Просит в бреду. Не знает, что ноги у него отвалились. Отмерзли. Разлагаются.
– Поцелуй, сестрица!
– О-о-о-х!
Конечно, не один так стонал. Не сочтешь, сколько.
– О-о-о-х!
– Комиссар, ты слышишь? Тебе мало этого? Ты хочешь еще? Без конца хочешь мучить людей, мстить им, бить их? Ты крови хочешь? Слушай, слушай.
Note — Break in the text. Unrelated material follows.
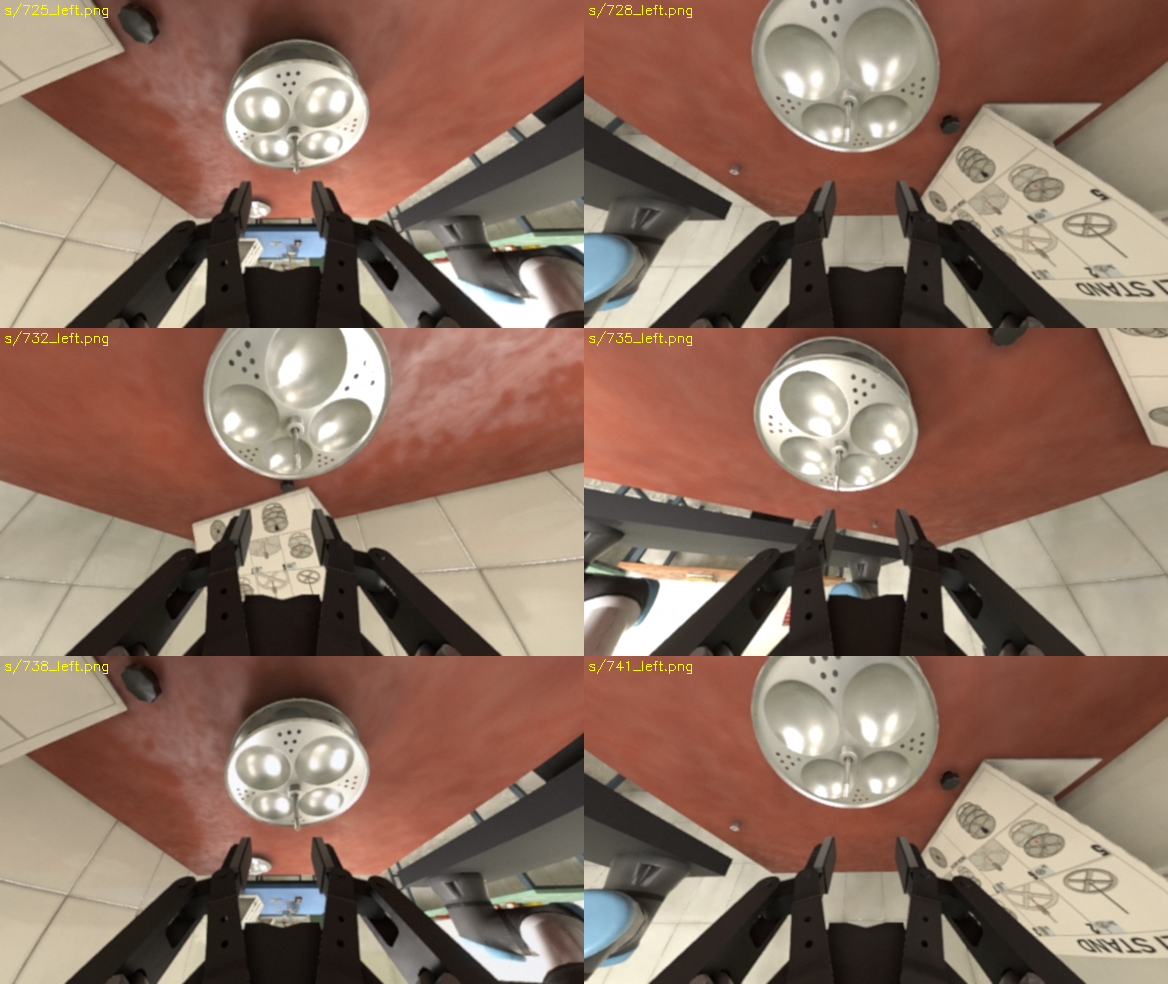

– Милая, приласкай, поцелуй. Сестрица!
– О-о-о-х!
– Слышишь, комиссар, это не один он, больной, просит ласки. Его устами – все человечество, уставшее, измученное. Довольно крови, черных убийств. Ласки дай людям, если ты новый мессия.
– О-о-о-х!
Теперь его очередь. Смеялся и негодовал.
– Кто виноват в этом? Кто свалил сюда эту кучу обезумевших, изуродованных, больных людей? Кто обратил их из жизнерадостных, живых в гниющие трупы?
Отвечать не давал.
– Вы, гнилые, гниющие, распространяющие трупную отраву, заражающие других. Вы, которые не можете жить без убийств и войн. Вы, лицемерно хныкающие о любви к ближнему. Вы все сделали это. И ты хочешь, чтобы мы, в октябре вышедшие на дорогу счастья всего человечества, на борьбу за немедленное прекращение всех войн, за мир всего мира, на баррикады для последнего и страшного боя с вами, вековыми угнетателями, рабовладельцами, ты хочешь, чтобы мы были снисходительны к вам, виновникам всех бедствий наших, всего кошмара капиталистического «рая». Нет. Никогда. Своих палачей мы миловать не будем. Они нас в щеку, мы их в другую, за горло, на землю и колено им в грудь. Что же ты думаешь, мы простим ваших карателей, тех самых, которые насиловали наших жен, сестер, матерей, пороли, вешали отцов, братьев? Нет. Палачей, инквизиторов нам не надо. Палач, раз став им, никем другим быть не может. Каратель уже не человек, он зверь кровожадный, правда, только одетый в щегольский европейский костюм, сшитый по последней моде. Куда их? В яму. Иначе они будут мешать нам строить новое, прекрасное. Во имя светлого грядущего, во имя избавления от страданий вот всех этих несчастных, во имя прекращения раз и навсегда всех войн и установления действительного братства народов да здравствует священная война с буржуазией, да здравствует красный террор. Я за кровь. Я за Чека, за ее очистительную, железную метлу.